Thursday, May 26, 2005

Baffle

Our first evening back in the newly renovated studio.

You might be forgiven for thinking that sound just goes from A to B: that it leaves its source and travels neatly to your ears in an orderly fashion but, ah, no. No, sound is a tricky little lizard. It hides. It wanders, loiters with intent, sulks, zips behind your back when you’re not looking. In any given room there will be traps, echoes, reverberations, hotspots. Sound will find them and screw up your plans accordingly. It doesn’t help matters that in a bout of inexplicable masochism some years ago angel tech chose a pair of speakers* as our principle monitors which are so flat, so harsh and unforgiving, that by the time it squeezes out of the cones any sound is so royally pissed off it will deliberately vandalise your mix. Snarling and fractious, it will either flop to the floor and play dead or shear the top of your head off in a fit of pique. “I didn’t put that frequency there!” you’ll exclaim, “It’s not my fault! Not my fault!”

Here’s the main problem: Before its redecoration the walls of the studio were covered in shelves full of CDs, videos, reel-to-reel tapes and musical instruments, rackmount units, little toy clowns, Geiger counters, stethoscopes, etc. These relatively complex surfaces and the generally absorbent nature of the material actually did the overall acoustics some good; with lots of clutter, the sound has a lot to 'deal' with… it quickly gets tired and stops acting the giddy goat. But now, post renovation and without the distracting mess, working in the studio is - sonically, at least - like working inside a giant cowbell.

Whilst annoying, it’s hardly the end of the world. Hanging a bunch of cushions or carpets in carefully chosen places around the room will create rudimentary versions of what are known as “Baffles” (so called because they confuse the sound into submission) and dampen the echoes. Knowing Doug’s DIY fetish this might even involve some clever-clever stuff with foam or varying lengths of wood. All I know is that by midnight last night we were successfully ignoring the room’s minor shortcomings and making full use of its pretty solid soundproofing. Warping, phasing multiple keyboard parts were played at volume into the small hours, and what might well be the last song to be added to the album’s playlist is now well under way.

*Yamaha NS10s, nearfield monitor fans! We’ve had to buy new cones** for these recently. In reggae sound systems you’ll often see that the cones have been deliberately ripped in order to give the bass frequencies a forceful pumping effect. However, I doubt they achieve this effect the way angel tech managed to: by merrily walking the speaker directly into a door handle. Long story.
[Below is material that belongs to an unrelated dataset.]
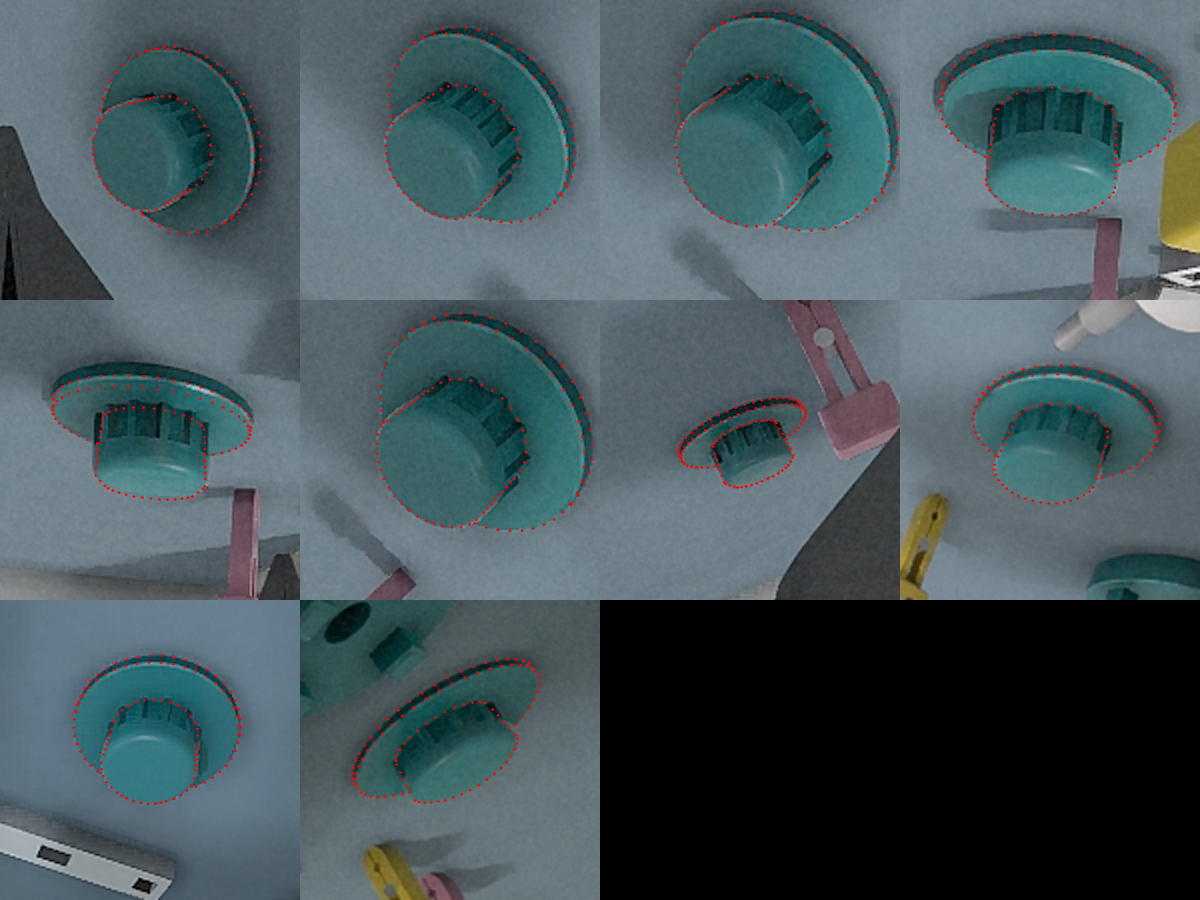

**The cones are no longer made by Yamaha, and are pretty scarce. There’s a rumour that the paper they are made out of is cut from an endangered species of tree. Given that the Piano*** I inherited from my Grandfather (which I’m beginning to suspect has genuine ivory keys) has now been installed in the room above the studio, I’m estimating Doug and Mary’s house has now become 11% less ethically sound thanks to angel tech. Next, we’ll no doubt discover that Apple Macs are made from dolphins, or something.****

***It’s a beautiful instrument. Tom Waits once said that even a beaten-up, broken piano is infinitely playable. Whilst this one has a “Jerry Lee Lewis” factor of approximately 0.3 out of 10, (hammering it frantically with the fingering style of a grey elephant ain’t really gonna work) it’s a gentle, graceful thing. Perfect for those vaguely hymnal progressions***** and tentative, murky 4am tunes where the chords bleed into one another.

****This is how trouble starts. Someone, somewhere is going to google the phrase “APPLE MACS MADE FROM DOLPHINS,” it'll lead them here, and I’m gonna get sued. Listen: Apple Macs aren’t made from dolphins. Stop googling crap.

*****Speaking of hymnal progressions, alongside the Piano we took delivery of my parents’ Harmonium, a tallish foot-pump affair of the type you used to find in small parish churches. Its bass tones are exceptional, real rattle-the-windows, false-teeth falling-out type stuff. Doug and Mary’s 22-month old son Milo****** took to it instantly, and worked out how to use it in seconds. He stood, both feet on the foot-pumps, paddling away, reaching vainly for the keyboard. Of course, at his size, it looks as if he’s on the cross-trainer in a gothic gymnasium.

******Milo is influencing the LP in various subtle ways. The knock-on effect of having so many toy instruments to mess around with has given some of the album’s textures a child-like quality. We’ve even developed a process for recording Doug’s violin that can best be described as “one-man Suzuki orchestra.” The Suzuki technique teaches children to play an instrument in large groups, having them perform their scales, sketches and exercises in unison, and in the early stages of the learning process this often produces a dense, somehow rickety sound. We ape this by having Doug play his violin parts over and over again on a loop, recording every pass whilst slightly altering the mic location each time and getting Doug to throw in the odd deliberate mistake or odd tuning. It’s a sort of distortion… but without the blunderbuss of sheer volume. Of course, it also means you run out of hard-disc space about twenty times quicker than any normal, sane outfit would.